Dal racconto delle discriminazioni subite e dei diritti delle persone LGBT in Italia, cercherò di far emergere il senso e l’importanza di una ricorrenza come quella del 17 maggio.
Perché le persone LGBT continuano a essere a rischio di discriminazione?
Non c’è un motivo razionale. Avviene sulla base di preconcetti e pregiudizi.
In Italia le persone che credono che gay, lesbiche e bisessuali siano molto o abbastanza discriminati sono il 69%. Lo ha rilevato l’Eurobaromentro nel 2019, lo scorso anno. Quasi 7 persone su 10.
Ci sarebbe di che essere contenti perché ad una consapevolezza diffusa dovrebbe corrispondere una quasi assenza della discriminazione.
Ma non è così.
Ci sono pur sempre 3 persone su 10 che pensano che la discriminazione non ci sia; quasi lo stesso numero (26%) pensa che le persone omosessuali e bisessuali non dovrebbero avere gli stessi diritti di quelle eterosessuali – e questo dato è peggiorato rispetto alla precedente rilevazione del 2015 (+4%).
Addirittura il 34% pensa che le relazioni sessuali siano sbagliate tra persone dello stesso sesso (anche questo è un dato peggiorato +2%).
Il dato peggiore riguarda, però, le persone trans: il 42% degli italiani pensa che non dovrebbero poter modificare i loro documenti perché corrispondano alla loro identità di genere e questo dato è in pericoloso aumento dal 2015 (+13%); mentre quelli favorevoli sono diminuiti del 15% (ora sono il 43%).

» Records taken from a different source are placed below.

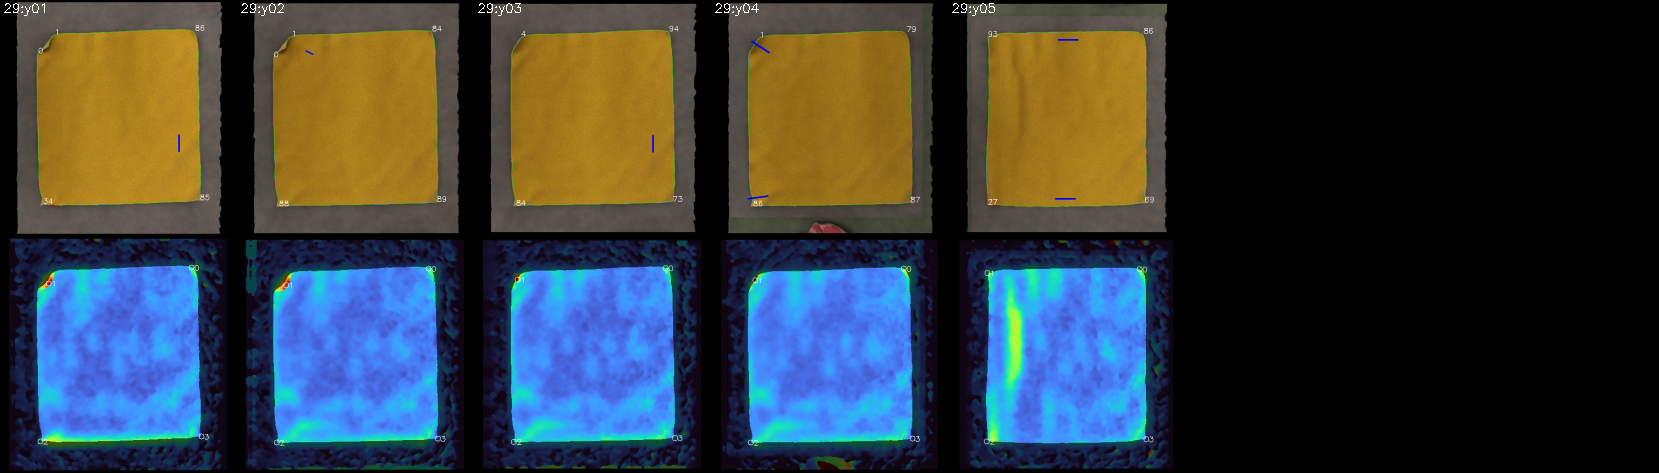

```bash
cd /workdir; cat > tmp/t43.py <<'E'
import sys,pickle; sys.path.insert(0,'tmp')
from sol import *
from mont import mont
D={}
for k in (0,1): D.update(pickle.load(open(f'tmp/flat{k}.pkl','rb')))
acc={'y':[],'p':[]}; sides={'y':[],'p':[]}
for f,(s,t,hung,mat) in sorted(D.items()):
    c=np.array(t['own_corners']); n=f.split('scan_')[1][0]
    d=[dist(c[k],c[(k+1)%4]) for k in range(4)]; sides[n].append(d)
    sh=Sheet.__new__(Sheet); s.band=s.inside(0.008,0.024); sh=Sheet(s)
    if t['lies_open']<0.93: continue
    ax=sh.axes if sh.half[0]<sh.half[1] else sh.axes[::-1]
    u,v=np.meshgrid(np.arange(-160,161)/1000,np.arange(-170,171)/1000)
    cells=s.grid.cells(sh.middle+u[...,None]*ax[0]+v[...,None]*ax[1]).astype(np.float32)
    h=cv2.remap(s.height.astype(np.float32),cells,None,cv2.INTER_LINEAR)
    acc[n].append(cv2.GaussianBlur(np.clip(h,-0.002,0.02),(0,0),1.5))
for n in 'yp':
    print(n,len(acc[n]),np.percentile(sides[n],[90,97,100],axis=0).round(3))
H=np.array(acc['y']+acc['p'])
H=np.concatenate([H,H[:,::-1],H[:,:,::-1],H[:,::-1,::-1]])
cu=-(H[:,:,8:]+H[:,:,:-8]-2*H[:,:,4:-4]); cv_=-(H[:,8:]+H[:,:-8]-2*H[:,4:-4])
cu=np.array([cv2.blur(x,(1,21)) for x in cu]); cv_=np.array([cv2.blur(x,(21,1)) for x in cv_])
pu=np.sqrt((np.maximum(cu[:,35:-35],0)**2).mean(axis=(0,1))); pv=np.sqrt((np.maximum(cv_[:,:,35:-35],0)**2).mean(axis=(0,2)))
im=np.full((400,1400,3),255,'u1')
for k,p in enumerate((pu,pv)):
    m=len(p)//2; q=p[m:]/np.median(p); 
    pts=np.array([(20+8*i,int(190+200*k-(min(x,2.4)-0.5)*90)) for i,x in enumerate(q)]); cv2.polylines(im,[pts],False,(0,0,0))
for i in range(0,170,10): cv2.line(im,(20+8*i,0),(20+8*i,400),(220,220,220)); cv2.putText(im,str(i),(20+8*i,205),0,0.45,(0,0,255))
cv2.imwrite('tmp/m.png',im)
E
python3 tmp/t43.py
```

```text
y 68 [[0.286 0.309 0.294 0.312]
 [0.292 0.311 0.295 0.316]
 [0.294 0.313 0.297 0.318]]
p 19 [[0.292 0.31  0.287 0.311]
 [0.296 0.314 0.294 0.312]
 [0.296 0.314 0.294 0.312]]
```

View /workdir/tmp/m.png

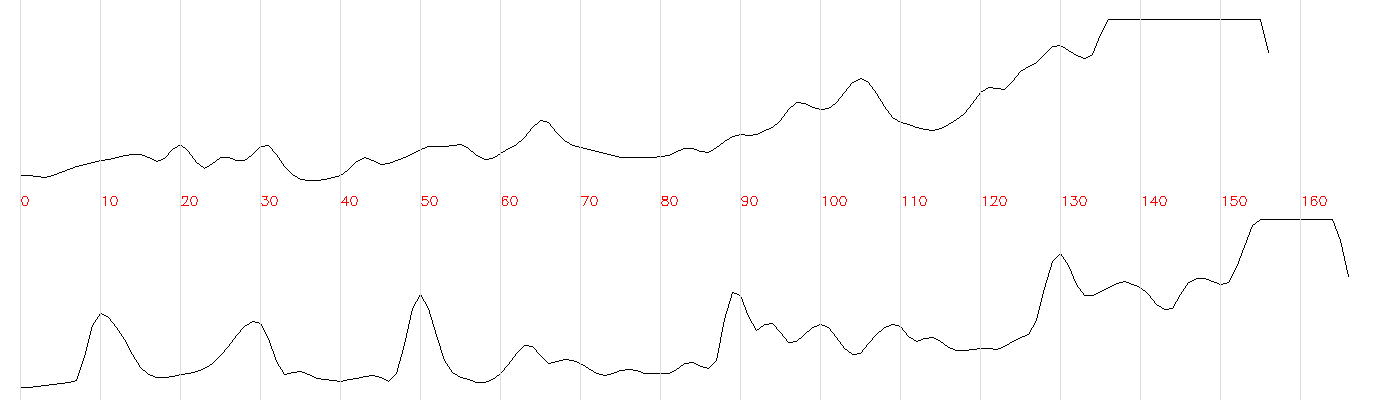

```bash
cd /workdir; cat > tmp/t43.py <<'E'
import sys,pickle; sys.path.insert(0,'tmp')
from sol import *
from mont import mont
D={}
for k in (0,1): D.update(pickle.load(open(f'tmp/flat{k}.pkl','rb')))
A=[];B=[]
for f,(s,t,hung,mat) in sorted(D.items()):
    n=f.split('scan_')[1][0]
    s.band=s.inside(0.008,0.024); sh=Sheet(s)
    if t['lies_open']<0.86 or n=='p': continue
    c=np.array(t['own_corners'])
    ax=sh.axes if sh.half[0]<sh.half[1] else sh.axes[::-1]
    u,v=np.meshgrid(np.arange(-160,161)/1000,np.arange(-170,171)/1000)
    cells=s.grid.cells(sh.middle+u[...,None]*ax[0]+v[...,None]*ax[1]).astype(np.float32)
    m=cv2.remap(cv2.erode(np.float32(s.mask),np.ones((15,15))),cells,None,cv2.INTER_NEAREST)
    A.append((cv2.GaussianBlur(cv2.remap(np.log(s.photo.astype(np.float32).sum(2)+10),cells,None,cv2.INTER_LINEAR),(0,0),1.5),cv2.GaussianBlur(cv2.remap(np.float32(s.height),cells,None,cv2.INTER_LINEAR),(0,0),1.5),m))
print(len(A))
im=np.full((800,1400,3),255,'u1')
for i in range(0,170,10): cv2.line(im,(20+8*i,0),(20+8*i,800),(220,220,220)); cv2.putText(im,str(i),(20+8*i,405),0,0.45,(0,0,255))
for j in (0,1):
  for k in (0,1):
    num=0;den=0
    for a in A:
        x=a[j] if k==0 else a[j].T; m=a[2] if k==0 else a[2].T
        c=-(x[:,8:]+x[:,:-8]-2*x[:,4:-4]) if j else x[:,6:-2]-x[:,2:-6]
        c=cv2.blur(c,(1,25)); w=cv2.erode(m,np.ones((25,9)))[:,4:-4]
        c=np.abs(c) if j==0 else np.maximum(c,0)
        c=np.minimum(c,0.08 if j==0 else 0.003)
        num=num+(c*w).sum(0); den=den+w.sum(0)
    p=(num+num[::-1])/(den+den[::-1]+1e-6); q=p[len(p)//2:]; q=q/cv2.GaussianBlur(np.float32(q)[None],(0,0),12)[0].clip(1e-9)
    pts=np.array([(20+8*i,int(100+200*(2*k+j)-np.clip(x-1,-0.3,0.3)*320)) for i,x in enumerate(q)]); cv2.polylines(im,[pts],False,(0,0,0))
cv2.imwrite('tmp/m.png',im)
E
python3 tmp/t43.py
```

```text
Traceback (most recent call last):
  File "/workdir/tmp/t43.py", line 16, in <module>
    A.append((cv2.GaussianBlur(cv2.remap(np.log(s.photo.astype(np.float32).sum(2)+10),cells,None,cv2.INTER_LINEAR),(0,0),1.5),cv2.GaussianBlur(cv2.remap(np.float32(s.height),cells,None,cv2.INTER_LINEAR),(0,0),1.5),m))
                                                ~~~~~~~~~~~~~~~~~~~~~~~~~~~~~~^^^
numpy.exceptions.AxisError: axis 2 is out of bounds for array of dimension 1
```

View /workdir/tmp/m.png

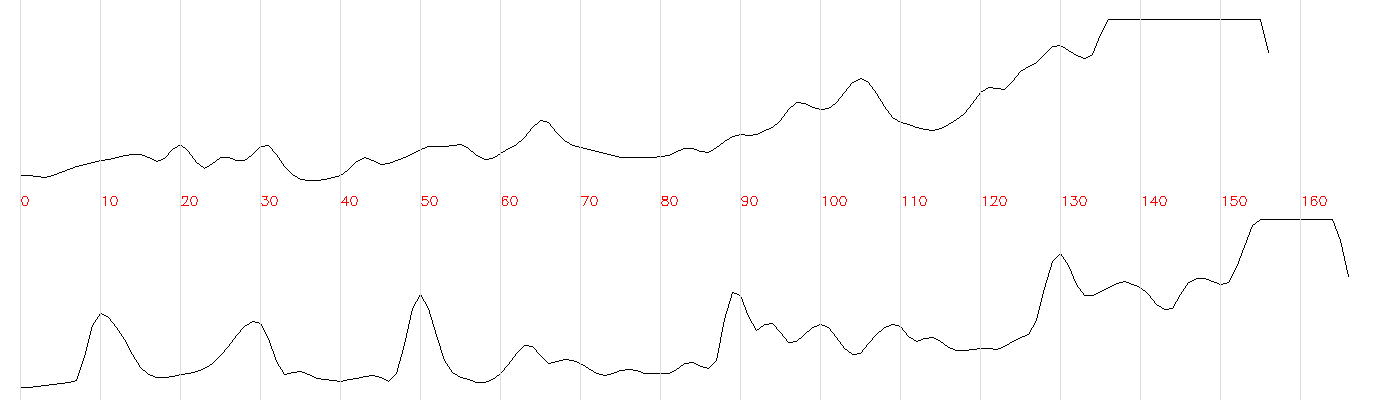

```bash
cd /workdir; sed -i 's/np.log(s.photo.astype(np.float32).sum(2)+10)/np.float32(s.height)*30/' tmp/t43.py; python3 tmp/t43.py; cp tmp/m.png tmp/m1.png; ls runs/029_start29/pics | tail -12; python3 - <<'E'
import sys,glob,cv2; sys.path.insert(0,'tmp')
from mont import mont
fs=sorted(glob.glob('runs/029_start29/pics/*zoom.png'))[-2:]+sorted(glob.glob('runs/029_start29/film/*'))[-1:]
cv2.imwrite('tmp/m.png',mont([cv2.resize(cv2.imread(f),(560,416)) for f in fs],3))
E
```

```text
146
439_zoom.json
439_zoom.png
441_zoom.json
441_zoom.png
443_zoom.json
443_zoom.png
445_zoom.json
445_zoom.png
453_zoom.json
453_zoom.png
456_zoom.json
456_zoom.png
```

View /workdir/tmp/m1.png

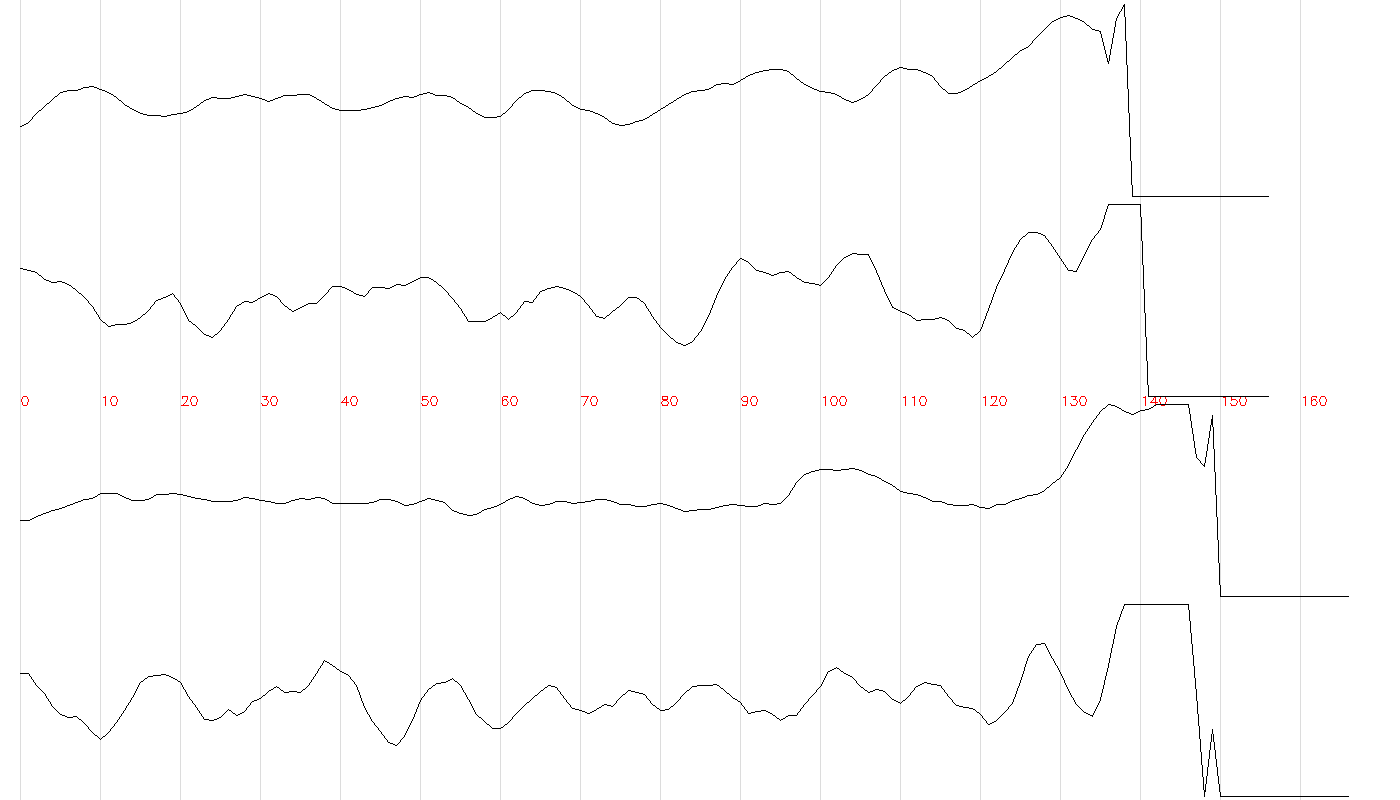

Già questi pochi dati disegnano un quadro contraddittorio della realtà italiana che trova un corrispettivo nella legislazione e nelle prassi – che tutelano dalle discriminazioni ma non tutte e non tutte allo stesso modo, che a livello di principi garantiscono le persone LGBT ma poi non sono declinati perché tutti i diritti siano riconosciuti.
Questa è oggi la situazione Italiana.
Partiamo da quando si è piccoli, in famiglia: non ci facciamo caso, ma la stragrande maggioranza dei genitori e dei parenti danno per scontato che i figli o nipoti siano o cresceranno eterosessuali e cisgender (parola che vuol dire avere una identità di genere conforme al genere e al sesso assegnato alla nascita).
Dal modo di vestirci, dai giochi che scelgono per noi, da quello che possiamo dire o fare e non fare, spesso non danno ascolto a ciò che comunichiamo loro e che rivela chi siamo e chi vogliamo essere. Questi aspetti dell’educazione in famiglia sono messi poco in discussione, la responsabilità genitoriale è scambiata per quello che non è – magari vorrebbero farci assomigliare a loro, i nostri genitori, non nei valori e nei principi, ma negli aspetti più intimi e personali della nostra identità. Ma non può essere così, ciascuno è e deve essere aiutato a essere se stesso. Essere genitori è complesso, ma in questa complessità va incluso il dovere dell’attenzione all’orientamento sessuale e all’identità di genere dei figli e delle figlie quale che esso sia e di cui i figli saranno pienamente consapevoli mano a mano che crescono.
Oggi non esiste una disposizione legislativa che espressamente garantisca l’orientamento sessuale e l’identità di genere dei fanciulli e degli adolescenti, nondimeno, tutte le norme nazionali o internazionali che li riguardano includono la protezione di questo aspetto. Si prenda, a esempio, la convenzione ONU sui diritti dell’infanzia e degli adolescenti che stabilisce che i genitori devono essere guidati dal preminente interesse dei bambini nelle questioni che li riguardano (art. 18, comma 1) e pone il divieto di essere negligenti nei loro confronti (art. 19, comma 1) per ogni aspetto fisico e morale.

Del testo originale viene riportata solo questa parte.